A Phase 1 Study of MK-3475 (Pembrolizumab) in Combination with Recombinant Interleukin-12 in Patients with Solid Tumors
18 Years and older, Male and Female
This phase I trial studies the side effects and best dose of pembrolizumab and recombinant interleukin-12 in treating patients with solid tumors. Monoclonal antibodies, such as pembrolizumab, may interfere with the ability of tumor cells to grow and spread. Recombinant interleukin-12 may kill tumor cells by blocking blood flow to the tumor and by stimulating white blood cells to kill tumor cells. Giving pembrolizumab and recombinant interleukin-12 may work better in treating patients with solid tumors.
I. Establish the maximum tolerated dose (MTD) and the recommended phase II dose (RP2D) of recombinant human interleukin (rhIL)-12 in combination with MK-3475 (pembrolizumab).

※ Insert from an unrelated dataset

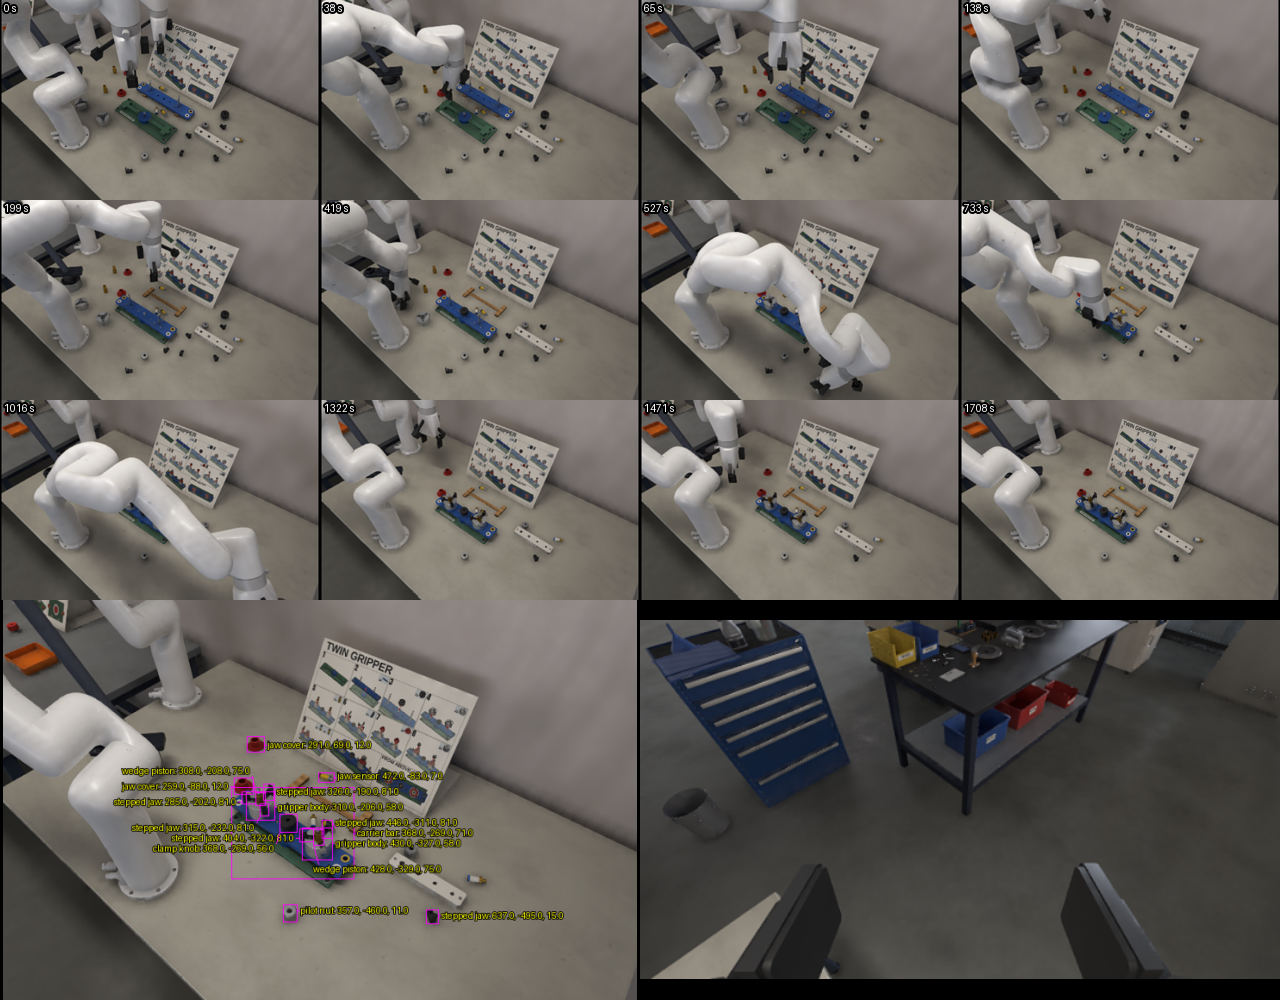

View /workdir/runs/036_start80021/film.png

I. Evaluate the safety of the regimen by continuously monitoring adverse events that will be documented utilizing Common Terminology Criteria for Adverse Events (CTCAE) version (v).5.0.
II. Evaluate the overall response rate (Response Evaluation Criteria in Solid Tumors [RECIST] v.1.1) and the progression free survival of patients enrolled on the study.
II. Measure CD8+ T cell infiltration by immunohistochemistry in tumor biopsies obtained at baseline, after one week of rhIL-12 and after 2 cycles of MK-3475 (pembrolizumab) in combination with rhIL-12.
IV. Conduct exploratory translational laboratory correlative studies utilizing banked biospecimens (tumor and blood) obtained at baseline and during therapy.
OUTLINE: This is a dose-escalation study of recombinant interleukin-12.
Patients receive recombinant interleukin-12 subcutaneously (SC) on days 2, 5, 9, and 12 and pembrolizumab intravenously (IV) over 30 minutes on day 8 of course 1 and day 1 of subsequent courses. Treatment continues for 28 days for course 1 and repeats every 21 days for subsequent courses for up to 8 courses in the absence of disease progression or unacceptable toxicity. Patients then receive recombinant interleukin-12 SC on days 2, 5, 9, and 12. Treatment repeats every 21 days for up to 8 courses in the absence of disease progression or unacceptable toxicity.
After completion of study treatment, patients are followed up for 3 years.